To better understand the geometric effects described above,  we first solve Eq.~\eqref{eq:dtf} the genetic fractional dynamics numerically by replacing Eq.~\eqref{eq:dth} with a simple cases of a stationary colony height profile, moving at velocity $v$ along $y$, with a step-like initial condition in the frontier genotype along $x$, i.e., $f(x) = \Theta(x_0-x)$ at $t=0$ and ignoring the genetic drift embodied in number fluctuations.
If the growing front is constantly tilted so that $h(x,t) = v t + a x$, the genetic fraction that solves Eq.~\eqref{eq:dtf} is then
\begin{equation}
\label{eq:flat_tilt_h}
    f(x,t) = \frac{1}{2}\left[ 1 + \text{erf} \left(\frac{ -(x-x_0+ a v t)}{2\sqrt{D t}} \right) \right].
\end{equation}
On the other hand, for a growing front of a parabolic shape $h(x) = b (x-x_0)^2/2$, we find
\begin{equation}
\label{eq:curved_h}
    f(x,t) = \frac{1}{2}\left[ 1 + \text{erf} \left(\frac{ -(x-x_0) \exp( v b t)}{\sqrt{2 D(\exp(2 b v t)-1)/(v b)}} \right) \right].
\end{equation}
Here, the initial step broadens faster as predicted by diffusion when $b<0$, i.e. for a front with a maxima at $x=x_0$. However, for a front with a minium $b>0$, Eq.~\eqref{eq:curved_h} predicts the finite width 
\begin{equation}
\label{eq:wAB_parab}
    w_{AB}=\sqrt{2 D/(v b)}
\end{equation} 
in the limit $t\rightarrow \infty$.
Both predictions from this highly simplified model of the frontier Eq.~\eqref{eq:dtf}, for the broadening and drift for tilted frontiers, and a focusing or de-focusing for curved interfaces, dependent on the sign of the curvature, agree qualitatively with the observed dynamics of the full two-dimensional dynamics shown in Fig.~\ref{fig:undul}, even though we neglect the number fluctuations that would give rise to undulating frontiers.
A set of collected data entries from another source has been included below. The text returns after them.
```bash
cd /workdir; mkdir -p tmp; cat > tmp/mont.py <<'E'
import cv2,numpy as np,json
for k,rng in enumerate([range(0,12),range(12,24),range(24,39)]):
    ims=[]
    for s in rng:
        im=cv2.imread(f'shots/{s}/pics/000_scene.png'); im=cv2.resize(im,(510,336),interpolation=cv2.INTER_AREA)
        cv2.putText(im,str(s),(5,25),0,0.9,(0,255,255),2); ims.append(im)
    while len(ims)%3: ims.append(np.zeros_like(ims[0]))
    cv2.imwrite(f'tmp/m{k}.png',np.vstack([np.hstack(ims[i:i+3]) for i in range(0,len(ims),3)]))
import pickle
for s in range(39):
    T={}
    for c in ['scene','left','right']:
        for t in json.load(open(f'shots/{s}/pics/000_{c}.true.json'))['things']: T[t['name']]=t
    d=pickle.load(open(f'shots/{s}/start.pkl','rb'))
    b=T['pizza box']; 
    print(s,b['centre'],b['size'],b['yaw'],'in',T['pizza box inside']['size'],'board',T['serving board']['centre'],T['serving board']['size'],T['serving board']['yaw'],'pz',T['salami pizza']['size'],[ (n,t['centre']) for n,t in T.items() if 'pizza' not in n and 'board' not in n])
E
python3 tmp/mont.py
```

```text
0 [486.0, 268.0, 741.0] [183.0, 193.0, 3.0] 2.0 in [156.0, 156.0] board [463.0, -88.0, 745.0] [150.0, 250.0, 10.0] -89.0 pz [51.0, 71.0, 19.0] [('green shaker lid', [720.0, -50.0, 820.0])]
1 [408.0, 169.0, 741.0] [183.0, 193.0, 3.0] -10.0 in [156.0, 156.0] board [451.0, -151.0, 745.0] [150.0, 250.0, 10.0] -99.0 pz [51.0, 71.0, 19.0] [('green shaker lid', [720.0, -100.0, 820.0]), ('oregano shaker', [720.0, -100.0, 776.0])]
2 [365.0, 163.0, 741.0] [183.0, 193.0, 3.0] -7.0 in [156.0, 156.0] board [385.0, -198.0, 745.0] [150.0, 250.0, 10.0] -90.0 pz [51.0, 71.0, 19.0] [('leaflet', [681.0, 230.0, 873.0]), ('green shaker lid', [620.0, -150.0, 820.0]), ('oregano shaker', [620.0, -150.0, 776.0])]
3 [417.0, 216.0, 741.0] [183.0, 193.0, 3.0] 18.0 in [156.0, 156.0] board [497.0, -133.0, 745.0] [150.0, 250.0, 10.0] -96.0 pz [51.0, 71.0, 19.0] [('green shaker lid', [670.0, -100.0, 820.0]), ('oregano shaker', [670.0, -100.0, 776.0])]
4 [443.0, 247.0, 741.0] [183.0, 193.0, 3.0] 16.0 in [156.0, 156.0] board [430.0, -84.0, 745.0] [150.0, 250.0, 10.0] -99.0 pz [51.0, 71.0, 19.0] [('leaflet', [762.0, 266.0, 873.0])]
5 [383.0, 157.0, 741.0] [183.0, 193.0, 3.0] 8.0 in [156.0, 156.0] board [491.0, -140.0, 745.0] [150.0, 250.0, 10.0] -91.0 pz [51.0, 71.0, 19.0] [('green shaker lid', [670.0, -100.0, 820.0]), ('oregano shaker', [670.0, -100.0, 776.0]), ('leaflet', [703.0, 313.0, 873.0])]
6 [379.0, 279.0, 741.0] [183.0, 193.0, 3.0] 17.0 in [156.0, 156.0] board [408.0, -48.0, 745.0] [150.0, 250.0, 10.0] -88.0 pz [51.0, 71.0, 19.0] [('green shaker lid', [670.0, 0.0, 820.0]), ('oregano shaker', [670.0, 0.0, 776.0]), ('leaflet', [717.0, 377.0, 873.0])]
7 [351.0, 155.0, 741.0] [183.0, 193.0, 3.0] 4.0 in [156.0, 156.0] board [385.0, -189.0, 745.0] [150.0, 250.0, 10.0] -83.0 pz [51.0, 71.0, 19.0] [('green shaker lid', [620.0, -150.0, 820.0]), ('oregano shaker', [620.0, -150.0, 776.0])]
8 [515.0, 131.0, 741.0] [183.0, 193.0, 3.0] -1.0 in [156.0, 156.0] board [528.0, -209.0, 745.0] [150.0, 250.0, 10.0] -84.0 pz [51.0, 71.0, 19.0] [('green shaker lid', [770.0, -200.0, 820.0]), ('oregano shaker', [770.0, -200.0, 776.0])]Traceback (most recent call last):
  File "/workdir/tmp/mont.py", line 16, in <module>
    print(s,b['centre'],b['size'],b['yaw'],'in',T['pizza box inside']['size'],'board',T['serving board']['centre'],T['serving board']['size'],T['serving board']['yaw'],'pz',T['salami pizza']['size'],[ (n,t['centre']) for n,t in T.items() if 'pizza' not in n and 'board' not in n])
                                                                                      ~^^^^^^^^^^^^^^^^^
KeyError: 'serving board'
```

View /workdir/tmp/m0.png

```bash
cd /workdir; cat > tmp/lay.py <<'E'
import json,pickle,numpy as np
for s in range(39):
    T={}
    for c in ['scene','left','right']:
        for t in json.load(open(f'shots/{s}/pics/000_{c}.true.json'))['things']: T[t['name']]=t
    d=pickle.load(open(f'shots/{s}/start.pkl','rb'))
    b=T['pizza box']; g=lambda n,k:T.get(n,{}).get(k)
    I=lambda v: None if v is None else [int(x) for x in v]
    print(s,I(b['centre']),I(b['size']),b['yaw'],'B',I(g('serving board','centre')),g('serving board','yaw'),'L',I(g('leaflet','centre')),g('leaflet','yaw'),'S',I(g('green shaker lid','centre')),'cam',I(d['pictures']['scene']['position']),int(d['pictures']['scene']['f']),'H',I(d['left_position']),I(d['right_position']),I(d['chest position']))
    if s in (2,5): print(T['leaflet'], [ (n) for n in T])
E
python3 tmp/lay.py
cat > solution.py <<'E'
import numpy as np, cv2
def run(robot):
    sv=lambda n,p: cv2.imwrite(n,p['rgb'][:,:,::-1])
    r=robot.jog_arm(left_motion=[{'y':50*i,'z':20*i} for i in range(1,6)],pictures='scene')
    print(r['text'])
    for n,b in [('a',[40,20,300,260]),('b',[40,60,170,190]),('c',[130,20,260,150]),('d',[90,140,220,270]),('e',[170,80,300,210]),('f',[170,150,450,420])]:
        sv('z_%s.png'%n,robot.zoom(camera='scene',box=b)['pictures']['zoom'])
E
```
We now argue that the logarithmic scaling of the width of the genetic interface can be understood by first approximating the local curvature of a more general undulated frontier by a parabola and then using equation Eq.~\eqref{eq:wAB_parab} to predict the corresponding frontier genetic interface width.
The dynamics of a stochastic FKPP equation using Eq.~\eqref{eq:dth} develops according to an autonomous KPZ dynamics~\cite{Kardar1986, Barabsi1995, Moro2001}. 
The spectrum of the height fluctuation of KPZ interfaces follows $S(k) = C/k^\alpha$~\cite{Forster1977, Barabsi1995, Takeuchi2017} in the low $k$ region with $\alpha=-2$. 
A similar spectrum was found to describe the frontiers of colonies expanding according to a stochastic FKPP~\cite{Nesic2014}. Furthermore, spectra of different noise levels, i.e., carrying capacity $\bar{N}_T$, can be collapsed to a universal curve when the frequency axis $k$ is scaled by $\log(\bar{N}_T)$~\cite{Nesic2014}.
Therefore, when the local curvature at minima of a KPZ interface is approximated by a parabola with curvature $b$, we expect this curvature to scale with $1/\log^2(\bar{N}_T)$. 
Upon combining this scaling with the result for $w_{AB}$ at the frontier of a curved frontier in Eq.~\ref{eq:wAB_parab}, we arrive at $w_{AB}\propto \log(N_T)$, the scaling we find numerically for the full two-dimensional dynamics.

\textit{Conclusion - }
We studied the dynamics of the interface between two genotypes simultaneously expanding at the frontier of colonies generated via a stochastic FKPP dynamics. Our central finding is that, unlike in the bulk, where interspecies interactions control the genetic interface, the width $w_{AB}$ at the frontier is largely independent of these interactions and maintains a finite value at long times.
This width arises due to a focusing mechanism associated with the undulations of the colony's leading edge, which are inevitable in the presence of number fluctuations.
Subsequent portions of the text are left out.